The information security community is comprised of many information security experts. Some of them enjoy public recognition of their expertise and form an informal group I call securigentsia. These individuals participate in meaningful public discourse and are generally perceived as improving the state and understanding of information security practices.
As I continue to engage in writing and public speaking activities myself, I wonder: To what extent is being recognized for one’s expertise necessary for professional success? Is the quest for notoriety fueled merely by one’s vanity, or is this tactic essential to making a difference in the security industry?
If a Tree Falls in the Forest…
We want to be heard. Perhaps that’s why the number of bloggers has gradually increased among adults over the age of 33 according to a study by PewResearchCenter. (The number of younger bloggers subsided as they switched to social networking for on-line interactions.)
If an expert makes a discovery that can drastically improve the state and understanding of infosec practices, can he or she make a difference if no one hears about it? Writing on-line—assuming that the text is read by someone—is one way to gain public recognition of the person’s expertise. Growing one’s readership increases the likelihood of being heard.
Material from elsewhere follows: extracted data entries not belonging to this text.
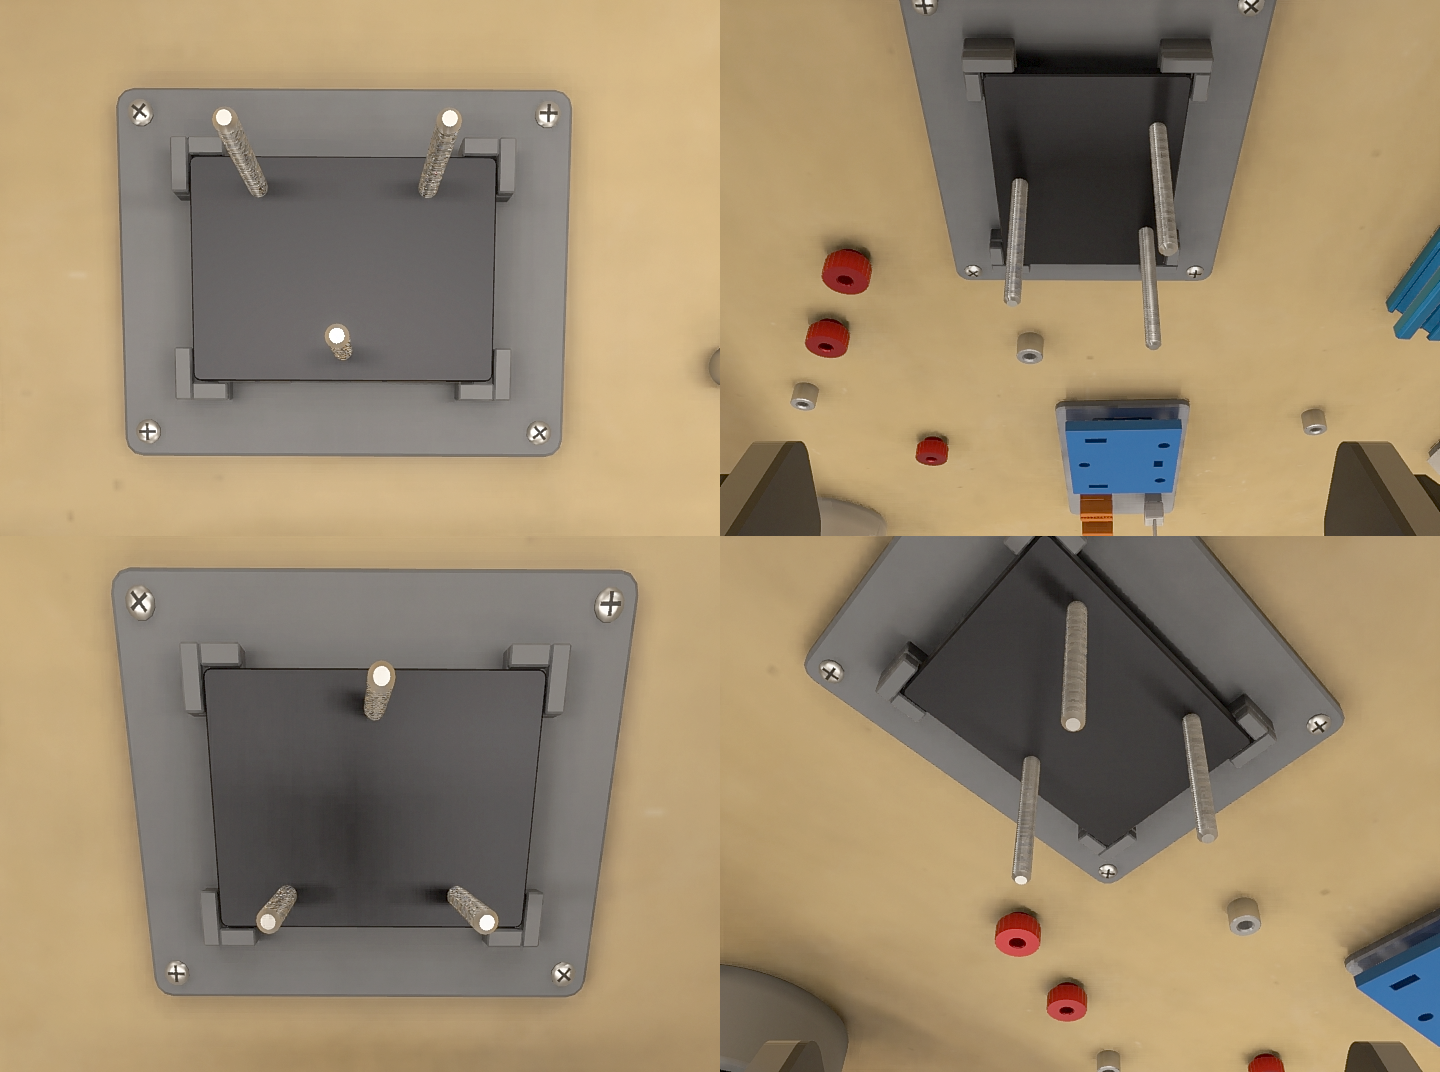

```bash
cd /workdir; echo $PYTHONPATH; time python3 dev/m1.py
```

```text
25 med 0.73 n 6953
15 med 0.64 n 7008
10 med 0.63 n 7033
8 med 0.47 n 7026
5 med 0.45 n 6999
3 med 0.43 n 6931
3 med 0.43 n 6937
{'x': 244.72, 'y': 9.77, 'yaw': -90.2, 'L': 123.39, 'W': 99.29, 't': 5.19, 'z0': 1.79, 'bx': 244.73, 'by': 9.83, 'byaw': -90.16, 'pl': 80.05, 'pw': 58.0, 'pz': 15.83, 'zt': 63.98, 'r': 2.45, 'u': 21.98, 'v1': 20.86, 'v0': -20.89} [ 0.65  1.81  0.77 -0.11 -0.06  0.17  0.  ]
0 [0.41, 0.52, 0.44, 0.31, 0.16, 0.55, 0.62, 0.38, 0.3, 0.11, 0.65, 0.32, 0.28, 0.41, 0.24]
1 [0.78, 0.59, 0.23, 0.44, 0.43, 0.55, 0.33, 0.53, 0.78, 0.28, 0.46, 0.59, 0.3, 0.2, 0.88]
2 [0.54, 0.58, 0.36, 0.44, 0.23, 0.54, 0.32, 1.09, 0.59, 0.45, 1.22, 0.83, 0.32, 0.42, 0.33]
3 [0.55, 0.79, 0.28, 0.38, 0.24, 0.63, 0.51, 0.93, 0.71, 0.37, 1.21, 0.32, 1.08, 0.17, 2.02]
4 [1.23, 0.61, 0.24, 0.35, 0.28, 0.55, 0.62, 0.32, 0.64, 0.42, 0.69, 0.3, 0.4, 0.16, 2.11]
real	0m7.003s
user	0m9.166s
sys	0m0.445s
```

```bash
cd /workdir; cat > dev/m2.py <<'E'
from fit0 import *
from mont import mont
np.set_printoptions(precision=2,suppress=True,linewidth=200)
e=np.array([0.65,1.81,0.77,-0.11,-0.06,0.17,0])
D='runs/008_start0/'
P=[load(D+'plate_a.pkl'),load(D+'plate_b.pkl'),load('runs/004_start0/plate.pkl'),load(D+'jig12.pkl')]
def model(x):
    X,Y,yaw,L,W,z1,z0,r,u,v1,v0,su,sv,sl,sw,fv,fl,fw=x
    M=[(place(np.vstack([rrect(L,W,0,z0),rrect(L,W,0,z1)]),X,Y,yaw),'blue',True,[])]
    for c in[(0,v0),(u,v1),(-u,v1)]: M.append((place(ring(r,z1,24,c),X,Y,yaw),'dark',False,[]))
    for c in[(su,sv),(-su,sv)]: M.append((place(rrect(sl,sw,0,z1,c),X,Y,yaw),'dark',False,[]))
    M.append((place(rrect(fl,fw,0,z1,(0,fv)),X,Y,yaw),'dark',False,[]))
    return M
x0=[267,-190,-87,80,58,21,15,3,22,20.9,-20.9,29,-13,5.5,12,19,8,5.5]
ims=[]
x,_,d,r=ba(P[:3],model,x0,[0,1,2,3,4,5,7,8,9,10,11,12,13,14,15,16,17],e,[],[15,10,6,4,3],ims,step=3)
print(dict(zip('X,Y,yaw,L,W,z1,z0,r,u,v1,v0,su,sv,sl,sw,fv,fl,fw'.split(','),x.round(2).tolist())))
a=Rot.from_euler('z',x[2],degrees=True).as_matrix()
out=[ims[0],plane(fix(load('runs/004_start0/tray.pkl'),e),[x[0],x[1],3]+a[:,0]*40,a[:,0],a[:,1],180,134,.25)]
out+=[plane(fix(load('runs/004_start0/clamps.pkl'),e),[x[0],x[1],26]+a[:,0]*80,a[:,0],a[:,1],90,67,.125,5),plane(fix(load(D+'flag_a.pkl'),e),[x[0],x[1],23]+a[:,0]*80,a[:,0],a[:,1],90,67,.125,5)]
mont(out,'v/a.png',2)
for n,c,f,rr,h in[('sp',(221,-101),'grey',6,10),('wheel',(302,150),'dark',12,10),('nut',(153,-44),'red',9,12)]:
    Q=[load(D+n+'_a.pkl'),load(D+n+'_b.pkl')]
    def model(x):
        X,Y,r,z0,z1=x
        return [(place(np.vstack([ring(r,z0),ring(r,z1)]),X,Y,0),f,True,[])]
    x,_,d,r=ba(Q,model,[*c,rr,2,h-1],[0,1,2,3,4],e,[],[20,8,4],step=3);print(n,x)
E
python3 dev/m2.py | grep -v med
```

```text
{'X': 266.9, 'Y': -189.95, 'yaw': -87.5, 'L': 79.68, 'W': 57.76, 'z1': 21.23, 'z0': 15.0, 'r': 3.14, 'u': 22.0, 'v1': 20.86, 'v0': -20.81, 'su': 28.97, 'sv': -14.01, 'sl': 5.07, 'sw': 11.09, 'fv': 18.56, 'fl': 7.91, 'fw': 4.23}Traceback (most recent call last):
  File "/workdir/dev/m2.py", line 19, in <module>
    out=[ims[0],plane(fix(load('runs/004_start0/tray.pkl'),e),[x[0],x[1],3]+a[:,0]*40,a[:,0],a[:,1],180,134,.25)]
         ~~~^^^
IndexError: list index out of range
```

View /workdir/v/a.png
Marketing One’s Expertise On-Line
Having a respectable on-line persona has become essential for building one’s professional reputation. After all, it’s common practice to Google the person to find out who he or she is. In addition, building an on-line profile that describes one’s projects and achievements is critical for those who understand the decreasing importance of resumes during a job search.
Boasting one’s expertise is in conflict with the character of many information security professionals. Yet, there appears to be value in assigning oneself a label such as “guru”: Dan Zarrella’s research of on-line social networking practices showed that “Twitter accounts that use the word ‘guru’ tend to have 100 more followers than the average Twitter account.”
Even those who don’t feel right calling themselves “gurus” usually find it acceptable to create a professional bio that describes their accomplishments in a third voice and using a factual tone. The practice of including such bios in one’s profile has become commonplace.
Another way of marketing oneself on-line without actively boasting one’s accomplishments is writing articles and releasing projects that people find useful, thus allowing one’s work to “speak” on behalf of its author. If you have expertise in a particular area of information security, you can contribute to the community’s knowledge base by sharing your insights.
Getting Side-Tracked by Notoriety
In a paper about the role of deliberate practice in the acquisition of expert performance, the authors quote an earlier study of visual artists. According to the study, most of its subjects were drawn to painting because it allowed social isolation. However,
“Aspiring painters have to promote social relations with art dealers, art critics, and buyers to gain notoriety, increase the demand for their art, and generate sufficient sales for full-time artistic activity. Failure to do so forced many of the best artists to take another job unrelated to painting.”
Similarly, information security experts striving for notoriety might get side-tracked. Gaining and maintaining the public’s attention takes effort that might divert the person’s attention from the domains where he or she achieved expertise.
It’s strange to be writing about this topic when I am putting effort into researching and documenting security topics that, I hope, strengthen my own information security “brand.” Sorry for the somewhat disjointed thoughts on this matter, as I am still trying to make sense of the irresistible lure of notoriety.